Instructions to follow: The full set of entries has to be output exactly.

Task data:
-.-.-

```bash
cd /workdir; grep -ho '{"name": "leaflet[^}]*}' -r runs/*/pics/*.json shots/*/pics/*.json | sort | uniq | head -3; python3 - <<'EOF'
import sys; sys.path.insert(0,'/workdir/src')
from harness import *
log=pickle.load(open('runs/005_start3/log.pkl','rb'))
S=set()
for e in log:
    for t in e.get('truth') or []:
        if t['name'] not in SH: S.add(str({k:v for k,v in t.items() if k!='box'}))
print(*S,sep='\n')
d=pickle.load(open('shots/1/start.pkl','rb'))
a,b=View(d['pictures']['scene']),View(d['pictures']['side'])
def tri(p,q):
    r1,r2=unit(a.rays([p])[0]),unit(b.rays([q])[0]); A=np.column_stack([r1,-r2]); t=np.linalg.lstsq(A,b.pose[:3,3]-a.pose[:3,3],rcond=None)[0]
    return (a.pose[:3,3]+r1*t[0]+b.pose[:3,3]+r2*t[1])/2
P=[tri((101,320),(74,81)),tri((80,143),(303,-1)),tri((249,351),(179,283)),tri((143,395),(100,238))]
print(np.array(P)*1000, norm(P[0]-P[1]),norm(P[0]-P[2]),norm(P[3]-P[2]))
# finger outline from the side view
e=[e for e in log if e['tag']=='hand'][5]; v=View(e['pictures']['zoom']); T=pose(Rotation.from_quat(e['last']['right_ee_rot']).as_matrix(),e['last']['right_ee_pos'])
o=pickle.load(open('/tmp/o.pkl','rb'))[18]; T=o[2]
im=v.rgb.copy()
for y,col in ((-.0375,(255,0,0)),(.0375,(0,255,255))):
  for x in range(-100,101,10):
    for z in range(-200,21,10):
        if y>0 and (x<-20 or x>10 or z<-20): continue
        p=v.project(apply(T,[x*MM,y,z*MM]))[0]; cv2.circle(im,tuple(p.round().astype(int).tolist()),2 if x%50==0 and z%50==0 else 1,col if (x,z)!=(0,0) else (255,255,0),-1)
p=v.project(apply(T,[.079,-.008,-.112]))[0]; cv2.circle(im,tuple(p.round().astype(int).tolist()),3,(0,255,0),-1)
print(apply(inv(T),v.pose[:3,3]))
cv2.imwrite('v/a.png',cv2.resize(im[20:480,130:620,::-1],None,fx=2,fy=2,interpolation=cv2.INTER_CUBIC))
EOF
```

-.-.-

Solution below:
```bash
cd /workdir; grep -ho '{"name": "leaflet[^}]*}' -r runs/*/pics/*.json shots/*/pics/*.json | sort | uniq | head -3; python3 - <<'EOF'
import sys; sys.path.insert(0,'/workdir/src')
from harness import *
log=pickle.load(open('runs/005_start3/log.pkl','rb'))
S=set()
for e in log:
    for t in e.get('truth') or []:
        if t['name'] not in SH: S.add(str({k:v for k,v in t.items() if k!='box'}))
print(*S,sep='\n')
d=pickle.load(open('shots/1/start.pkl','rb'))
a,b=View(d['pictures']['scene']),View(d['pictures']['side'])
def tri(p,q):
    r1,r2=unit(a.rays([p])[0]),unit(b.rays([q])[0]); A=np.column_stack([r1,-r2]); t=np.linalg.lstsq(A,b.pose[:3,3]-a.pose[:3,3],rcond=None)[0]
    return (a.pose[:3,3]+r1*t[0]+b.pose[:3,3]+r2*t[1])/2
P=[tri((101,320),(74,81)),tri((80,143),(303,-1)),tri((249,351),(179,283)),tri((143,395),(100,238))]
print(np.array(P)*1000, norm(P[0]-P[1]),norm(P[0]-P[2]),norm(P[3]-P[2]))
# finger outline from the side view
e=[e for e in log if e['tag']=='hand'][5]; v=View(e['pictures']['zoom']); T=pose(Rotation.from_quat(e['last']['right_ee_rot']).as_matrix(),e['last']['right_ee_pos'])
o=pickle.load(open('/tmp/o.pkl','rb'))[18]; T=o[2]
im=v.rgb.copy()
for y,col in ((-.0375,(255,0,0)),(.0375,(0,255,255))):
  for x in range(-100,101,10):
    for z in range(-200,21,10):
        if y>0 and (x<-20 or x>10 or z<-20): continue
        p=v.project(apply(T,[x*MM,y,z*MM]))[0]; cv2.circle(im,tuple(p.round().astype(int).tolist()),2 if x%50==0 and z%50==0 else 1,col if (x,z)!=(0,0) else (255,255,0),-1)
p=v.project(apply(T,[.079,-.008,-.112]))[0]; cv2.circle(im,tuple(p.round().astype(int).tolist()),3,(0,255,0),-1)
print(apply(inv(T),v.pose[:3,3]))
cv2.imwrite('v/a.png',cv2.resize(im[20:480,130:620,::-1],None,fx=2,fy=2,interpolation=cv2.INTER_CUBIC))
EOF
```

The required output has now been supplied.